I don't think the installer should demand a specific install directory name -- especially for portable apps -- which by their nature are installed to very random places like secondary hard drives or USB memory sticks.

If you simply want wsltty to be the default install folder, most wizard-style installers let you browse for a folder, and then append the default name like \wsltty\ to it. After browsing for a folder, the user can then manually erase the default sub-folder from the text before installing.

Example wizard-style installer that allows the path to be edited after choosing an install folder:

Wizard_Installer

In the wsltty installer, there is no way to edit the path after browsing for a folder, it immediately copies files to a sub-directory of the chosen folder.

There are FOSS wizard-style installers available that could avoid this issue, for example:

Inno Setup:

mintty commented 1 month ago

With most installers, the question of whether you install to a given directory or into it is quite ambiguous. However, nothing has changed in the wsltty installer, and its final installation directory has always been called wsltty. Maybe the Windows function BrowseForFolder has changed? Thanks for mentioning your favourite installer.
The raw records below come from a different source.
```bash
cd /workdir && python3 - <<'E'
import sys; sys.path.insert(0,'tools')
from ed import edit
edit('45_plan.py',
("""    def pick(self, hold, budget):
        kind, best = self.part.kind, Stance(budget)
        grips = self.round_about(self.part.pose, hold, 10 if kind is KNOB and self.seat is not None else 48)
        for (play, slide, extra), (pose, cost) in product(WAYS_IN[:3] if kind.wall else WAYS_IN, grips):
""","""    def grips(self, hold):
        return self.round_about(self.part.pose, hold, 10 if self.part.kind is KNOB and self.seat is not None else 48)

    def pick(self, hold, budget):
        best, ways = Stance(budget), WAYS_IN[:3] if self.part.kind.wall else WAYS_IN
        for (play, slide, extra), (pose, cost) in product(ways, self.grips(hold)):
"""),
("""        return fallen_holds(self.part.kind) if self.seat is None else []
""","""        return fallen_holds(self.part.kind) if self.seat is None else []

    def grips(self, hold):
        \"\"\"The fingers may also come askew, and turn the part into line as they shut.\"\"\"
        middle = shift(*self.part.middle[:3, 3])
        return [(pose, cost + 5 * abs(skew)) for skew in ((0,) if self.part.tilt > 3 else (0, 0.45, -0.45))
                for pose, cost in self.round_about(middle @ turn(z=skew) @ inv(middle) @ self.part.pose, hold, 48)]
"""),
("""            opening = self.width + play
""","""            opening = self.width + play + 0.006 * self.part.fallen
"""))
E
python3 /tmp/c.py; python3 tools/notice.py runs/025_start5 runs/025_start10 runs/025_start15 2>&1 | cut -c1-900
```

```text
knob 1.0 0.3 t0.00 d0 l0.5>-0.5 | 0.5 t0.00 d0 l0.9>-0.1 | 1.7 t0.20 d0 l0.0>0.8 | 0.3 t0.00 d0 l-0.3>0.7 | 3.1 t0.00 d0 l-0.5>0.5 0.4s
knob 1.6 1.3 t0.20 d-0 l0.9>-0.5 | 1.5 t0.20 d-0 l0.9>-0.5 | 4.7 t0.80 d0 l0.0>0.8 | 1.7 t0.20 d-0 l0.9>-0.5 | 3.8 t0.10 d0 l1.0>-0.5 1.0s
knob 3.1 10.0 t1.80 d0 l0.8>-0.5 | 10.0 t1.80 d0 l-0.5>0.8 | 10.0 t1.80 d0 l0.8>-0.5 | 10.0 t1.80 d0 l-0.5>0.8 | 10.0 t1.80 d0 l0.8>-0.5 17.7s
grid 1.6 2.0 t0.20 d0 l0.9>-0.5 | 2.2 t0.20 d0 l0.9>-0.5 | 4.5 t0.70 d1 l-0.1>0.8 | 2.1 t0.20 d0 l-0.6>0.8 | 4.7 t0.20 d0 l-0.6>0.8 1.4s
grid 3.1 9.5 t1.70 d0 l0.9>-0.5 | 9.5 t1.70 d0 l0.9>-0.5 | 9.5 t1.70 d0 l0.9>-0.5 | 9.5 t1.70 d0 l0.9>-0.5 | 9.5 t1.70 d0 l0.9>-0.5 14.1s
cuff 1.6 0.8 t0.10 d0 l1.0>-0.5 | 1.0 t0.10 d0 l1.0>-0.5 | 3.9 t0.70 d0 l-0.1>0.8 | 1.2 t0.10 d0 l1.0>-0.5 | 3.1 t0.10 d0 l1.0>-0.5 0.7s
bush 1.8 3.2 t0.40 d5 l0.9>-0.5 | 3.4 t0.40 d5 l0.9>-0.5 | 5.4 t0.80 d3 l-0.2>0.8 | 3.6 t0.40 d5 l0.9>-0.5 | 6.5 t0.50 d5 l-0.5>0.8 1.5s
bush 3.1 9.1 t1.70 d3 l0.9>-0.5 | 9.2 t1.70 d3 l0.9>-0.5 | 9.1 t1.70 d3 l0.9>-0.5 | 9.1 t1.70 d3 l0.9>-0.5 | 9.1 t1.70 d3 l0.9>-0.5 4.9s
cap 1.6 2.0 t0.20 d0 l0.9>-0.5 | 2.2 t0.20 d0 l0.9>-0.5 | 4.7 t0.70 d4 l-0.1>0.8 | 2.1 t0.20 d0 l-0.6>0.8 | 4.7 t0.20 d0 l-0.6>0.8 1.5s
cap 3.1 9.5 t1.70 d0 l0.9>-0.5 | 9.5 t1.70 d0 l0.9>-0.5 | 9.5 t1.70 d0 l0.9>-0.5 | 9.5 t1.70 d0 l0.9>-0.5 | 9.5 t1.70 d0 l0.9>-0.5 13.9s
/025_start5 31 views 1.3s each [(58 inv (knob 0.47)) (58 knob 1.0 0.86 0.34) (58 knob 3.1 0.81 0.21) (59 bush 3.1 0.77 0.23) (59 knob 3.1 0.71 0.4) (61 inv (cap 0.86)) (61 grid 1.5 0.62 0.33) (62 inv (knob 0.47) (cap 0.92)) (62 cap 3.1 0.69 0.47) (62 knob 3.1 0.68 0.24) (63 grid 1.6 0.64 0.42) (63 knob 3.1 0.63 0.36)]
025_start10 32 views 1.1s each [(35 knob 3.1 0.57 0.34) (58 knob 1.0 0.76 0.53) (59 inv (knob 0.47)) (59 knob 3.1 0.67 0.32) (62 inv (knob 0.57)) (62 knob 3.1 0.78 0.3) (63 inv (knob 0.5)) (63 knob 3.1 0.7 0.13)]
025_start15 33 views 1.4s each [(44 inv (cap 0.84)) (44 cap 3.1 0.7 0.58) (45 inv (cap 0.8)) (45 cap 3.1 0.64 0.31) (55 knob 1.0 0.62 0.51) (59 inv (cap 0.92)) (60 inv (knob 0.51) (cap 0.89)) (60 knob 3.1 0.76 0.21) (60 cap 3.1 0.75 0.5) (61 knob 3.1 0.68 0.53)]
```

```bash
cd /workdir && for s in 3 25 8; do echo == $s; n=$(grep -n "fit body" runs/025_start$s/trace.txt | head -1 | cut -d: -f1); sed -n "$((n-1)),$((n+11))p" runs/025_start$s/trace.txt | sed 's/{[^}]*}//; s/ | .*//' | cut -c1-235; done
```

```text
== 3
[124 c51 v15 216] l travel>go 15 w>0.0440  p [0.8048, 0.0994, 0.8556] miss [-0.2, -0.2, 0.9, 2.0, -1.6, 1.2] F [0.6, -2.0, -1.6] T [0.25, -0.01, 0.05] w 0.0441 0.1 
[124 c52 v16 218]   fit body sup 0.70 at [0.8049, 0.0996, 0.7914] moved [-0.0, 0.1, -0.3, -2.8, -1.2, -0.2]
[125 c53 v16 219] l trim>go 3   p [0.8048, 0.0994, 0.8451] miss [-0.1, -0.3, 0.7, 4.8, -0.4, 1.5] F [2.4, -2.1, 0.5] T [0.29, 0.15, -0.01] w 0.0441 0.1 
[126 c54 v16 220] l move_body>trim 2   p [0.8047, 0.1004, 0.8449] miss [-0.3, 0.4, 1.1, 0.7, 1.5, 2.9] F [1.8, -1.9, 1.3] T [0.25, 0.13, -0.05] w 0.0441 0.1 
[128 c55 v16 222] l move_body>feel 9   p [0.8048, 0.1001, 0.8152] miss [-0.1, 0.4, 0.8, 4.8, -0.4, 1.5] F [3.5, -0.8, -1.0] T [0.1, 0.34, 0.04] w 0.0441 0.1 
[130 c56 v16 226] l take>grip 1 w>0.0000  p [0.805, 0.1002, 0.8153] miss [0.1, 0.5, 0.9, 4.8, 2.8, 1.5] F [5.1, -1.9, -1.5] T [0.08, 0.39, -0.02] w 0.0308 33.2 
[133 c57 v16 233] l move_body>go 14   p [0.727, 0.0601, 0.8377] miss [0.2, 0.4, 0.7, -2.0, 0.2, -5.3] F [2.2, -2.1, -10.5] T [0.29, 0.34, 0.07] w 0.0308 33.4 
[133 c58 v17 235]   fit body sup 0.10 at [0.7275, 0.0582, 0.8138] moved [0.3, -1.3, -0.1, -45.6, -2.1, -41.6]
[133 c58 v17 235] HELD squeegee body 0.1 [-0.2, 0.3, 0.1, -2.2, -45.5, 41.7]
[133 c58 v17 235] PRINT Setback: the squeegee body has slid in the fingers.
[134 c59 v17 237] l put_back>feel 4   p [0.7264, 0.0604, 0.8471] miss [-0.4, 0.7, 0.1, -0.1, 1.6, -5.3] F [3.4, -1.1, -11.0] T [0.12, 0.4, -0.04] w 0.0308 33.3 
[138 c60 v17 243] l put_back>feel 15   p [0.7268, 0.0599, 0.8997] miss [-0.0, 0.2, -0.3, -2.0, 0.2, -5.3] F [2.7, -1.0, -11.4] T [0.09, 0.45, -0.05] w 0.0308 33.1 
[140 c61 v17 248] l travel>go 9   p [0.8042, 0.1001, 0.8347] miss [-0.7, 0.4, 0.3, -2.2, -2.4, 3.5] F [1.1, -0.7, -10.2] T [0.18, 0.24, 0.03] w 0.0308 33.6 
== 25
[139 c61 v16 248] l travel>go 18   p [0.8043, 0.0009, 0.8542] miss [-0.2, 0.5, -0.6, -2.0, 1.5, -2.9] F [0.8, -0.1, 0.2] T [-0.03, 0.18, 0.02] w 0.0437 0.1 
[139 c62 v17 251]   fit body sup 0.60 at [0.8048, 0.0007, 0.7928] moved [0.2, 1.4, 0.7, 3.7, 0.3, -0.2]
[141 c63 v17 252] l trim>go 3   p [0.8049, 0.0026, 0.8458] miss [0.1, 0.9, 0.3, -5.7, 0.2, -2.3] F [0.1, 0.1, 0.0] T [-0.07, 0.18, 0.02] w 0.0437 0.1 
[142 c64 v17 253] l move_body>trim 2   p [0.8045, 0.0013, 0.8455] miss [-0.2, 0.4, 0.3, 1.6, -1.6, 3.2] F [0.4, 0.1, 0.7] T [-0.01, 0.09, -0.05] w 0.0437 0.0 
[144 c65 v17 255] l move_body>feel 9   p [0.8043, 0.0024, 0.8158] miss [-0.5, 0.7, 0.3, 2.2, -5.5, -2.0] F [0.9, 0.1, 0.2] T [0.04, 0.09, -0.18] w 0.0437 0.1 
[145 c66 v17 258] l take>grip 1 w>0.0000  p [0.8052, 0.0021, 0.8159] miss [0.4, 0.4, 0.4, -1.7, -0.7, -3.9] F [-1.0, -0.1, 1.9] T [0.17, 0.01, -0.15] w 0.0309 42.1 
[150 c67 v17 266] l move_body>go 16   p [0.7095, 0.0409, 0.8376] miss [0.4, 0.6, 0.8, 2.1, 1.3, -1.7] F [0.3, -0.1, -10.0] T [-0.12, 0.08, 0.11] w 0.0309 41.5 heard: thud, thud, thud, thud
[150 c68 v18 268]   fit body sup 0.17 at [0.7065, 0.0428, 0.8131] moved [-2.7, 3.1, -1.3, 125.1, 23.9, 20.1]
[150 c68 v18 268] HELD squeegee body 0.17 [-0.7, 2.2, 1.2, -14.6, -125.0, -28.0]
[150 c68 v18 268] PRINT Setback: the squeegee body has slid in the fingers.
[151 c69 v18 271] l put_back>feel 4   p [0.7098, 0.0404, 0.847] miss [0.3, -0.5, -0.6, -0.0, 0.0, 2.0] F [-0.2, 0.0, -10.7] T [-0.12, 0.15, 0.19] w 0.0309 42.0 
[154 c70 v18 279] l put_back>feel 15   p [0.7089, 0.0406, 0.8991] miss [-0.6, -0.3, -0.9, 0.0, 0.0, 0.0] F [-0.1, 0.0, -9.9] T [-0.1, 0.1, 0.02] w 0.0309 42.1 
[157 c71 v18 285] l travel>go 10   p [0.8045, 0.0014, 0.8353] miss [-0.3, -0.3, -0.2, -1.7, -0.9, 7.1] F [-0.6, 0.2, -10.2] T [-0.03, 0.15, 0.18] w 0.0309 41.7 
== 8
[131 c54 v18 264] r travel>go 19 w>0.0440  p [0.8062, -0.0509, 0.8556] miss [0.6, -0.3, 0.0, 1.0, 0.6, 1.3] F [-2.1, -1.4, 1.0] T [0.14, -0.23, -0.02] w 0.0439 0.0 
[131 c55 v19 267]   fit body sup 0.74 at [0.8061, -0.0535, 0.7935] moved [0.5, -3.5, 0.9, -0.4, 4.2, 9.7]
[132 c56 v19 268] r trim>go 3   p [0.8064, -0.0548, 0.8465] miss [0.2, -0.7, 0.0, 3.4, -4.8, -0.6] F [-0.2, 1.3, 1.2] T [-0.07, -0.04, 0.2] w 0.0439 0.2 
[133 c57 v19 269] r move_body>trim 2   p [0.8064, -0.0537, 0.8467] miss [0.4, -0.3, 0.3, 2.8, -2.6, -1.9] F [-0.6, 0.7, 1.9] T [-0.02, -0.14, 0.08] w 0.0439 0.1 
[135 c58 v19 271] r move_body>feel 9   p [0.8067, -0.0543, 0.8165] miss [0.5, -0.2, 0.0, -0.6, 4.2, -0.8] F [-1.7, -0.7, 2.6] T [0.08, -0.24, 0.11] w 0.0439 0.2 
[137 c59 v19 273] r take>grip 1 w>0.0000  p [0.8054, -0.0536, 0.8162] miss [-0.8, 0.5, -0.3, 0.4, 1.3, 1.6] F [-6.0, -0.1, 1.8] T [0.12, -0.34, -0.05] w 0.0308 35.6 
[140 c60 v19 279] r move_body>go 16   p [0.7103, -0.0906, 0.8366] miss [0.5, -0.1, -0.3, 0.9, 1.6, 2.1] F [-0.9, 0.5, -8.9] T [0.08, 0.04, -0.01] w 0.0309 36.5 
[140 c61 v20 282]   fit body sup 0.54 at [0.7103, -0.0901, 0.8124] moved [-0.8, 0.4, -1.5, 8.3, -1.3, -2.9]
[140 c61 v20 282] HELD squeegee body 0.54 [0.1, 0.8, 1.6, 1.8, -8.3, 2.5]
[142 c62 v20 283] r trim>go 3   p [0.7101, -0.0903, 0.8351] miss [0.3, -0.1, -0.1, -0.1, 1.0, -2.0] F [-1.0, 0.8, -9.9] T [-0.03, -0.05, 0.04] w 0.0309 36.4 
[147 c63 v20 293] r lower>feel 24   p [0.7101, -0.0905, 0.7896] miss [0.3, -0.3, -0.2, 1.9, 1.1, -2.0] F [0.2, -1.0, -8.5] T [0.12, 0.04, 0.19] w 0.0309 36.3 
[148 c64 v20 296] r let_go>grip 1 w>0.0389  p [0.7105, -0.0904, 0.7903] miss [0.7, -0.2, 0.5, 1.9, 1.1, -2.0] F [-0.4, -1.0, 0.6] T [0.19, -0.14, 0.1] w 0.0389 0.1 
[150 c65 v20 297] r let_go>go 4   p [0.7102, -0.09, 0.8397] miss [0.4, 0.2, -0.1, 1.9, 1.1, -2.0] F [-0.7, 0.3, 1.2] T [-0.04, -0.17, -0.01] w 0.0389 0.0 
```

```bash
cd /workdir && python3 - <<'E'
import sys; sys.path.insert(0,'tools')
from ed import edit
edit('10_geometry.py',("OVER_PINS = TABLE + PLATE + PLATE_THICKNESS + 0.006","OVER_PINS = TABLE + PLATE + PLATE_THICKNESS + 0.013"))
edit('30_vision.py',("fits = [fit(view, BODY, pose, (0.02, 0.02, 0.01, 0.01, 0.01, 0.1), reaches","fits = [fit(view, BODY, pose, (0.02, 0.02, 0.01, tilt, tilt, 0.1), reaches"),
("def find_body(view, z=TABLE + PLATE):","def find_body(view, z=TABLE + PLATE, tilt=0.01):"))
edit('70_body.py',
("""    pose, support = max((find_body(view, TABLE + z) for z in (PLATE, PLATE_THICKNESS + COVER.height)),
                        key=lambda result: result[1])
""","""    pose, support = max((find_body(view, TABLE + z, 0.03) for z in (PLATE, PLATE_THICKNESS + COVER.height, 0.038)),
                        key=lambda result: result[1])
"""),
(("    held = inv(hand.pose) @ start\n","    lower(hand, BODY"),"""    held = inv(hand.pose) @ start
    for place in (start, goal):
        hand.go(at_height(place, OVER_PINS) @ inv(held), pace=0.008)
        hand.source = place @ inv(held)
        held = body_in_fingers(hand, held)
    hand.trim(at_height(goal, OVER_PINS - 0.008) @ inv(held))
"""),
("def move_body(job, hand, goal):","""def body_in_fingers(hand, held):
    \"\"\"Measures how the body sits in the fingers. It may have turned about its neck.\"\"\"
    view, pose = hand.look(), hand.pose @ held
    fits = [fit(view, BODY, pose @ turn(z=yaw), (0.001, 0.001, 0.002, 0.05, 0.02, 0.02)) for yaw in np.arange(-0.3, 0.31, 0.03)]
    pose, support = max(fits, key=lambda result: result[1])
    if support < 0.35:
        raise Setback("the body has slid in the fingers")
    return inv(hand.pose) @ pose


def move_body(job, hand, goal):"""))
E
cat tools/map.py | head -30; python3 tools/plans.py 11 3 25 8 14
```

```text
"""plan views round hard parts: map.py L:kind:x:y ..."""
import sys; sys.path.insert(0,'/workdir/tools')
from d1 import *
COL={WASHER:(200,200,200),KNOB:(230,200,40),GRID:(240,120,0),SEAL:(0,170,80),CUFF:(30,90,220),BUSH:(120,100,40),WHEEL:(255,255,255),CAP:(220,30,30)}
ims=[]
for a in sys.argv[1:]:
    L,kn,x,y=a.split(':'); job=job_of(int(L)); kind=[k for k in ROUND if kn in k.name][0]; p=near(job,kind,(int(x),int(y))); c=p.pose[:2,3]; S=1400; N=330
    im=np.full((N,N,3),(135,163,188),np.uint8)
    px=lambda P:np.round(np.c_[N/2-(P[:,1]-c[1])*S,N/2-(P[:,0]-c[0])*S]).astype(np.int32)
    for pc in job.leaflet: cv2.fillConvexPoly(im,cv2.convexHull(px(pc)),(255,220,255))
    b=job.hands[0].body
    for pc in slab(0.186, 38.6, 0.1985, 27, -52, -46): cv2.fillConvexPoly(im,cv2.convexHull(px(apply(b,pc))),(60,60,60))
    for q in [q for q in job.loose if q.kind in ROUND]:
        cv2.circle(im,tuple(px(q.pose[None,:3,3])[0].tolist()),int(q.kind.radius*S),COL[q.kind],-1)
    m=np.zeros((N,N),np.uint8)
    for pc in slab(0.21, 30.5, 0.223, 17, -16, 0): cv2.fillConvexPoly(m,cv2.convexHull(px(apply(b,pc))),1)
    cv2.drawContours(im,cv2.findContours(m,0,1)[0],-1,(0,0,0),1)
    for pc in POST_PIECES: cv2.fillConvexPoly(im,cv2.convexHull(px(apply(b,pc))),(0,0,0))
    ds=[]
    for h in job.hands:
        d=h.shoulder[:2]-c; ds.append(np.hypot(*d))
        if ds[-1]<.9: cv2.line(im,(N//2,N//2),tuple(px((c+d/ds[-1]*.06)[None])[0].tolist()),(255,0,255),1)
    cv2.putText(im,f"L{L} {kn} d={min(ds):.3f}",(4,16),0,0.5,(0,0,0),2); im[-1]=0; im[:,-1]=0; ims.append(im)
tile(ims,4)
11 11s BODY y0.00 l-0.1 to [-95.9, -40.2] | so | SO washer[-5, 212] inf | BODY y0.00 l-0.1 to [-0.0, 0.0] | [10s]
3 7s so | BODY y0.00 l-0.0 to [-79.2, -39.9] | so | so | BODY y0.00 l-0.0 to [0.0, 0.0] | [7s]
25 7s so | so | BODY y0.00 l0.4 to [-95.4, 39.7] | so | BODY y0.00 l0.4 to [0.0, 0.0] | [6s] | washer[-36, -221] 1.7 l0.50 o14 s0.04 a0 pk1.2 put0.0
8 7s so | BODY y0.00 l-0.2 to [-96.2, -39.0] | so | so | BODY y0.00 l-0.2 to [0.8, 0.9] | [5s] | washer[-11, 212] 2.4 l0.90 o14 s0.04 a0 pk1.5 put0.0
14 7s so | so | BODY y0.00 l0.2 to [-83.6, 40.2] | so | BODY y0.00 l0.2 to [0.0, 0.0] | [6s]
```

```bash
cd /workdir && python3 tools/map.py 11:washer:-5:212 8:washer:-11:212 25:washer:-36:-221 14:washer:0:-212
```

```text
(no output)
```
However, when I used to take a look at them, almost every installer would need considerable time of investigation into its configuration philosophy and details, which I cannot afford, that's why wsltty uses rather primitive ancient tools for it.

Raven-Singularity commented 4 days ago

The issue is that when users choose a custom folder, that isn't where the installer installs to. It installs to a sub-folder of the chosen folder. It doesn't make sense preventing portable users from installing into a custom named folder.

mintty commented 3 days ago

About update installation: yes, I can easily check whether the selected folder already contains a wsltty installation and use it in that case, rather than a new subdirectory.

About proposing a proper subdirectory on initial install and allow to rename it: that would be a nice installer feature but the Windows folder browser function used does not offer such flexibility. Some software package provide that feature, many don't, so it does not help to claim the latter would not make sense, it's just how it is, by limitations of installer environments. I can try to provide a script that would refresh shortcuts etc. after renaming the installation folder.

About alternative installers, I commented before. Currently, wsltty uses only Windows on-board tools, which should also provide more trust in the package. If you demonstrate an easy packaging alternative with a better installer, I will consider it, but I can't spend much time into fiddling around that myself.